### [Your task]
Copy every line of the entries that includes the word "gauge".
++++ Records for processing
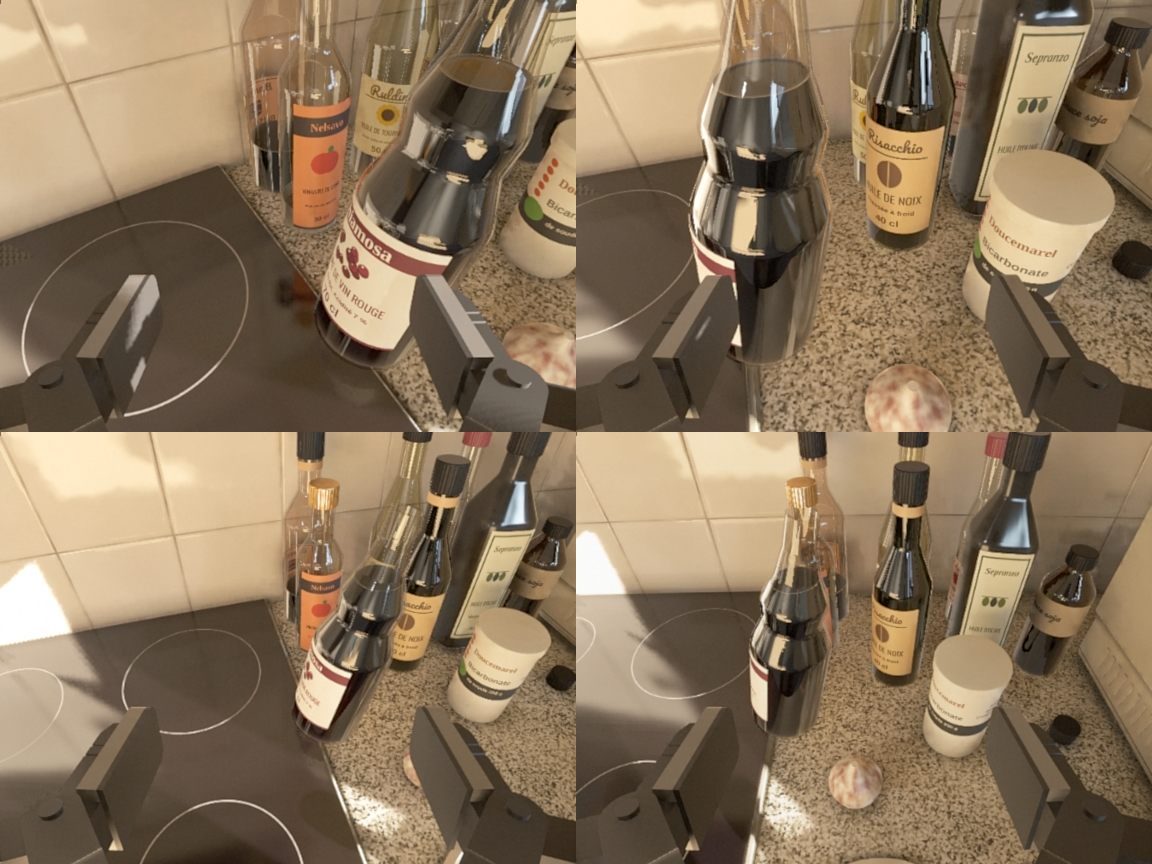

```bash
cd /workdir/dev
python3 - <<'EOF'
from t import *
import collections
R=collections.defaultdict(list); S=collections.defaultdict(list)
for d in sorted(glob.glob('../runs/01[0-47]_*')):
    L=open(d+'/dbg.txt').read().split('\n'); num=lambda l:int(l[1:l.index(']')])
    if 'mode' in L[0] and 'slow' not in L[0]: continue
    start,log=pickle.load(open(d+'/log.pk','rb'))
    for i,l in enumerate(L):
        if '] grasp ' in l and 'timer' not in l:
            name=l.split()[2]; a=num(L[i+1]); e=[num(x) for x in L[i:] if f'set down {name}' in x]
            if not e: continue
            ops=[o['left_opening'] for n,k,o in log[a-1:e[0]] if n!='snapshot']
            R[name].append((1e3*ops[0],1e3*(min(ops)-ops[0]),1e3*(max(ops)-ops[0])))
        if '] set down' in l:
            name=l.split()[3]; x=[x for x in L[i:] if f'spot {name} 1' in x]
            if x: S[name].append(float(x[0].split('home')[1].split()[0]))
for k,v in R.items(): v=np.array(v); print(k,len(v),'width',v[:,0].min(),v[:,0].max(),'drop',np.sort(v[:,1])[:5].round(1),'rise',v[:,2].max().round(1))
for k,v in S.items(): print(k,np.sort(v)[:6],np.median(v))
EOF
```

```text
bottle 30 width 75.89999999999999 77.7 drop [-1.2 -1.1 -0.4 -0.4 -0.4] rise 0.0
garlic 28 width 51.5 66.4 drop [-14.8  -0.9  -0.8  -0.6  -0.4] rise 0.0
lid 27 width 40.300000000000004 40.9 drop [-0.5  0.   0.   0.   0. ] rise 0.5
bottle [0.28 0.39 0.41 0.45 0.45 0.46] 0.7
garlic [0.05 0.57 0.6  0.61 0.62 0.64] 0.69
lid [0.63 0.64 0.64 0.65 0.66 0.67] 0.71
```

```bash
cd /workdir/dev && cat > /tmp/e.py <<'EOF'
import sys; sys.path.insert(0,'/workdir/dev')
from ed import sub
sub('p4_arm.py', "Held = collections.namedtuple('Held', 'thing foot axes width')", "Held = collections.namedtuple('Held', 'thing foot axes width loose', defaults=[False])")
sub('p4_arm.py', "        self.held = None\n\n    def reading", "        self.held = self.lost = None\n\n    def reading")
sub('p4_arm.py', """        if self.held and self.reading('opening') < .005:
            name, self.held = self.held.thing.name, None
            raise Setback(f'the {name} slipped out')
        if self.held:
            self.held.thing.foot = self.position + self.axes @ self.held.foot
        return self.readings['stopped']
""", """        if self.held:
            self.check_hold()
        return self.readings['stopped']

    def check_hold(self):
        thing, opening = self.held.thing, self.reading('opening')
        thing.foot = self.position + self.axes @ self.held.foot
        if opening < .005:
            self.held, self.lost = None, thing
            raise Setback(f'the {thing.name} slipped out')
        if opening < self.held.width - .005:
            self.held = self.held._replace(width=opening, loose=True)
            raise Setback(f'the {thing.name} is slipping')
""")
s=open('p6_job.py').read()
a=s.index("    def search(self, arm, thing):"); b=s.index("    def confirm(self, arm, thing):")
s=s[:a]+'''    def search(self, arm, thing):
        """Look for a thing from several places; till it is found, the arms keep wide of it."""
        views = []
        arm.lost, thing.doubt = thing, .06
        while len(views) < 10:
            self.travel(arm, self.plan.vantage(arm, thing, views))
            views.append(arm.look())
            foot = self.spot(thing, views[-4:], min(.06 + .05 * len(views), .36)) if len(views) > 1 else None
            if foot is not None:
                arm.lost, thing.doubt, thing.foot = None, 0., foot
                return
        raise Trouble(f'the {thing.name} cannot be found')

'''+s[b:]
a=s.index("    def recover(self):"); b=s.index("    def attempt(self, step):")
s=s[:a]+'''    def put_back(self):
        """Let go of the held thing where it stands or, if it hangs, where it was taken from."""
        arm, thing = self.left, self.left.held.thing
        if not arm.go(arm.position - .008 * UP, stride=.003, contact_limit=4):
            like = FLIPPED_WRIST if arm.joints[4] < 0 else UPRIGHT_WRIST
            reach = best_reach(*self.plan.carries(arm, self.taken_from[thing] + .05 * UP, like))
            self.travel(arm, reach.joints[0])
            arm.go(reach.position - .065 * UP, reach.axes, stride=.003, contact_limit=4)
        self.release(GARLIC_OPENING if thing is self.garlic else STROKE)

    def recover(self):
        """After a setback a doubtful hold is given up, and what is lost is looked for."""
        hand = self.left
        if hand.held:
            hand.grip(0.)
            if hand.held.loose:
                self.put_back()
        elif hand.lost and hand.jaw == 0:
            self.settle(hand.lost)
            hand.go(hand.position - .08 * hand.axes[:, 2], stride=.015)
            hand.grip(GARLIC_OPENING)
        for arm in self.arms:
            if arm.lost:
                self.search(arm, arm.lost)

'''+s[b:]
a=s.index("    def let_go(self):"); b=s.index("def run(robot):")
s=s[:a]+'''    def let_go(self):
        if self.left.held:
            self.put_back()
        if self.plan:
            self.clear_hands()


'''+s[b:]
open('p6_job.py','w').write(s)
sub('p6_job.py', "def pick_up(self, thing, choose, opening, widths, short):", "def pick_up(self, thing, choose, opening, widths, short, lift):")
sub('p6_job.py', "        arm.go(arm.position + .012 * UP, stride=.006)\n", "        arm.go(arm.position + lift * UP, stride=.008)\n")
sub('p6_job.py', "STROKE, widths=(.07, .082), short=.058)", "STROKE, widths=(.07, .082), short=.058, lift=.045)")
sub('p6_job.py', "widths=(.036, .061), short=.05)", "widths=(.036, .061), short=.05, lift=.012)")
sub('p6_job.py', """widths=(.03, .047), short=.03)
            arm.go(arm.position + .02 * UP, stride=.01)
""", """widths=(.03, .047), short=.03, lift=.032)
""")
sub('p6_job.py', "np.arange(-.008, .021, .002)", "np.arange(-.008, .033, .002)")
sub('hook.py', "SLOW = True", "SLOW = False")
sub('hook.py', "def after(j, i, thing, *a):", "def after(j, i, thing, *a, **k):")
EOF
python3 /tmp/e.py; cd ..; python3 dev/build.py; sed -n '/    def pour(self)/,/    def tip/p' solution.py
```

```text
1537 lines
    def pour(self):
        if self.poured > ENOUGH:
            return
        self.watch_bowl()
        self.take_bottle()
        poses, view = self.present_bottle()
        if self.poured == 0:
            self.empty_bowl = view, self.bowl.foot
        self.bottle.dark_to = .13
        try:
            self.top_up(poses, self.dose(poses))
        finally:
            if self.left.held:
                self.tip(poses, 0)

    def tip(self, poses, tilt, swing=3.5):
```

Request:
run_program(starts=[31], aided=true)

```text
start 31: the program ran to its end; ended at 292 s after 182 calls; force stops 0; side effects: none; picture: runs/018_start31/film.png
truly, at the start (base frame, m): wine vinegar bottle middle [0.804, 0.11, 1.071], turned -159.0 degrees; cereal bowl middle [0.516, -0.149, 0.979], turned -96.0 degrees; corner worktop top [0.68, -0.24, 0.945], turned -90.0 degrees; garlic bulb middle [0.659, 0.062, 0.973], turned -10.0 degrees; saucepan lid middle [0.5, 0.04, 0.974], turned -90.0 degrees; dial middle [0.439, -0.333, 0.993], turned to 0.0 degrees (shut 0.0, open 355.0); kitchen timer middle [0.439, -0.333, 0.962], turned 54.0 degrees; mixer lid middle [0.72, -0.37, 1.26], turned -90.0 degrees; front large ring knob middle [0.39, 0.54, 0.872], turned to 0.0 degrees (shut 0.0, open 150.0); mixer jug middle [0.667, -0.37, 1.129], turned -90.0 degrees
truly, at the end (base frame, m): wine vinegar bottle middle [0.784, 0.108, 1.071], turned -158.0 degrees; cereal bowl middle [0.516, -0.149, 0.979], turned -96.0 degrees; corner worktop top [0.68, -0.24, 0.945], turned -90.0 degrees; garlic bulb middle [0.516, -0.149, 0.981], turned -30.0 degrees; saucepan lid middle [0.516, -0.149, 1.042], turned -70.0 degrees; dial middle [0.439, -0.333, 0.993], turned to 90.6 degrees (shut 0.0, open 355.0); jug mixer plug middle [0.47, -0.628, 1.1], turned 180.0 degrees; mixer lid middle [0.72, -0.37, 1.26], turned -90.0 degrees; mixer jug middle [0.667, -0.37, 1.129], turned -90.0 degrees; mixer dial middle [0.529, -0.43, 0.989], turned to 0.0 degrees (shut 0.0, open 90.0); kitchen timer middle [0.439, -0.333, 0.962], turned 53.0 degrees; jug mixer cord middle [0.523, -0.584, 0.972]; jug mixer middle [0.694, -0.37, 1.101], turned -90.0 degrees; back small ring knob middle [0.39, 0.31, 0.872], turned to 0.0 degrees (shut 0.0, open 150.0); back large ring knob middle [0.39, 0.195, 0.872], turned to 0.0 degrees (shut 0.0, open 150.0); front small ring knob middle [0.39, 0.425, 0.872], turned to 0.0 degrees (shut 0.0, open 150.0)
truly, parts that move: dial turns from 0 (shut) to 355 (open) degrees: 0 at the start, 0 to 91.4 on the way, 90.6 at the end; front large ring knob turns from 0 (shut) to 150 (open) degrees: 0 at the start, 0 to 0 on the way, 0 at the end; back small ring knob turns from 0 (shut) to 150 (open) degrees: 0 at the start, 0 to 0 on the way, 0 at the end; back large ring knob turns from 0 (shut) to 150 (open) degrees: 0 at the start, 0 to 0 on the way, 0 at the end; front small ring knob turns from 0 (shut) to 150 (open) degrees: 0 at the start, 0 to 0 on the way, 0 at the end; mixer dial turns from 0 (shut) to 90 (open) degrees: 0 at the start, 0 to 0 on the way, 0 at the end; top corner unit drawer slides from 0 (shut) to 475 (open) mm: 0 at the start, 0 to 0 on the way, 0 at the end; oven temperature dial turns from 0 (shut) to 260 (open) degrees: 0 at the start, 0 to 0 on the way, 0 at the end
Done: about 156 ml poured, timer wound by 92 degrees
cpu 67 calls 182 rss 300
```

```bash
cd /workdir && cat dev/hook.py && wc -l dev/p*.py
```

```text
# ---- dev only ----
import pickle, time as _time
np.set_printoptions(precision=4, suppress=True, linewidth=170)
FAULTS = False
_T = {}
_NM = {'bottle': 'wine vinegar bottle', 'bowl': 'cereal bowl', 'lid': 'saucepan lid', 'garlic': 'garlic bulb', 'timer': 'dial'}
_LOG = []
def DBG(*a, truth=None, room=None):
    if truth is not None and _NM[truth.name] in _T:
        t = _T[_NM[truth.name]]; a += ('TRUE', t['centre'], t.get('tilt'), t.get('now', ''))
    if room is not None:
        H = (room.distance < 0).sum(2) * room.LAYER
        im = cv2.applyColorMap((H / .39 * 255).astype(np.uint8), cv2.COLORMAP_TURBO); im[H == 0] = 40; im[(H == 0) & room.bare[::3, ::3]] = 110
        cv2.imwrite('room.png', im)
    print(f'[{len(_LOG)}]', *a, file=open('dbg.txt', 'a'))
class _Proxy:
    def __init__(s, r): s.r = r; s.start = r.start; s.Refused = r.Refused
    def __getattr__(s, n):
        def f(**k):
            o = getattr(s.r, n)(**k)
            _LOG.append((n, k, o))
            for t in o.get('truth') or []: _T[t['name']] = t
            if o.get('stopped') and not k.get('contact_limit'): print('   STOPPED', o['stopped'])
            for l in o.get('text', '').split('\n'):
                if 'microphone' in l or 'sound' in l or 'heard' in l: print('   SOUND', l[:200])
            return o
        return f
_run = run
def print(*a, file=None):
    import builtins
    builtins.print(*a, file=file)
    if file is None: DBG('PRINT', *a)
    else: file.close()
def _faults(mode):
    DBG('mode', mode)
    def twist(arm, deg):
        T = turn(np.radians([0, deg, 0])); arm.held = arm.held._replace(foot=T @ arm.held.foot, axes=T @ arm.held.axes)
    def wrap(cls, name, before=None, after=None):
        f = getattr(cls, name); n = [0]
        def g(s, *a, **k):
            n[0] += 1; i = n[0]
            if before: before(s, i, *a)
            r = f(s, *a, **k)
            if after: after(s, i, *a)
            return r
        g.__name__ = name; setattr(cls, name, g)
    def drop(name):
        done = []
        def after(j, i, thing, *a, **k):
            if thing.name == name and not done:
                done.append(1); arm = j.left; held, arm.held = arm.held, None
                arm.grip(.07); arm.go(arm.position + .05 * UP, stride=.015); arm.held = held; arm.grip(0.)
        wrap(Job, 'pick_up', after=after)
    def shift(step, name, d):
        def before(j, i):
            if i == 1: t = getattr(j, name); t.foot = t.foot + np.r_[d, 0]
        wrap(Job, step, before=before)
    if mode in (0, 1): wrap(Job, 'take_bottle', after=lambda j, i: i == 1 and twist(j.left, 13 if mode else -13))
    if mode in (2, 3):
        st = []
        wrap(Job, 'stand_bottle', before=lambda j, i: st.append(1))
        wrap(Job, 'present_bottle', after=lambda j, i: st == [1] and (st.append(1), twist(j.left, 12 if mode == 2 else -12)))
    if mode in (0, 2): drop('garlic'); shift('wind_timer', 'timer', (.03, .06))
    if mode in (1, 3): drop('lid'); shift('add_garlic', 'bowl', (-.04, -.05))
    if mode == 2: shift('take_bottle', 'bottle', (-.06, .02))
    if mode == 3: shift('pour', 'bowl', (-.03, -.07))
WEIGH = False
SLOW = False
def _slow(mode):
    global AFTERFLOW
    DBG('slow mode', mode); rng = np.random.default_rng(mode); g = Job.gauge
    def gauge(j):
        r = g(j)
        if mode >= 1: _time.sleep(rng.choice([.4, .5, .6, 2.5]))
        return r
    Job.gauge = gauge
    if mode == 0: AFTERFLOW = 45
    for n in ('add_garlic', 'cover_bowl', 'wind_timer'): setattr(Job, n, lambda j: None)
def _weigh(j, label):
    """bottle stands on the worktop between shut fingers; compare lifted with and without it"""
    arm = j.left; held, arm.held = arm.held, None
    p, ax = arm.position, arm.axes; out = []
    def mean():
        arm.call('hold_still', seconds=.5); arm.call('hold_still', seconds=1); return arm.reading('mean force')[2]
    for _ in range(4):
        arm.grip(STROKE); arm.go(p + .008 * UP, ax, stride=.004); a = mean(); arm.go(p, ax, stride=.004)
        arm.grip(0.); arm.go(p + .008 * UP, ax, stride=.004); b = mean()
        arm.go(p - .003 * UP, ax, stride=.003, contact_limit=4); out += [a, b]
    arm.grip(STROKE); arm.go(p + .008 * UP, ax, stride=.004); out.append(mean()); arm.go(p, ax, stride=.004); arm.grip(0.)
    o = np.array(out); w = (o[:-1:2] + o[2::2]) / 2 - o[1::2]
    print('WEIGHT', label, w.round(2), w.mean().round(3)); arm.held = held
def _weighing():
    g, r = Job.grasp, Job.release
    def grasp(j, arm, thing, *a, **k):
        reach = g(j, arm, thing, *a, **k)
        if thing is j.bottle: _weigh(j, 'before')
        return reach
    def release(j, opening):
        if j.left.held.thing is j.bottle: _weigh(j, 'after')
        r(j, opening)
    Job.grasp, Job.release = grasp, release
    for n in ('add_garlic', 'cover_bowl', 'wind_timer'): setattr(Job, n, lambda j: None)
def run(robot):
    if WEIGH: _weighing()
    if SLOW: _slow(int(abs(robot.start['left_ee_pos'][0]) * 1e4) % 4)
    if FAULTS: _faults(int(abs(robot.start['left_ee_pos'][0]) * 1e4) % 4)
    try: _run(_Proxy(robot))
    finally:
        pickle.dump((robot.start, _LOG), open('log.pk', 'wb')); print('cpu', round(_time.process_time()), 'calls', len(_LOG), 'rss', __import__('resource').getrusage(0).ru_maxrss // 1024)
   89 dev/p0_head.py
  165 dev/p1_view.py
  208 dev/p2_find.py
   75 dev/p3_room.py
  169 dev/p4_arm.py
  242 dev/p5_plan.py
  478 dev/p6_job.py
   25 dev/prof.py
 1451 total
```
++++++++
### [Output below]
    DBG('slow mode', mode); rng = np.random.default_rng(mode); g = Job.gauge
    def gauge(j):
    Job.gauge = gauge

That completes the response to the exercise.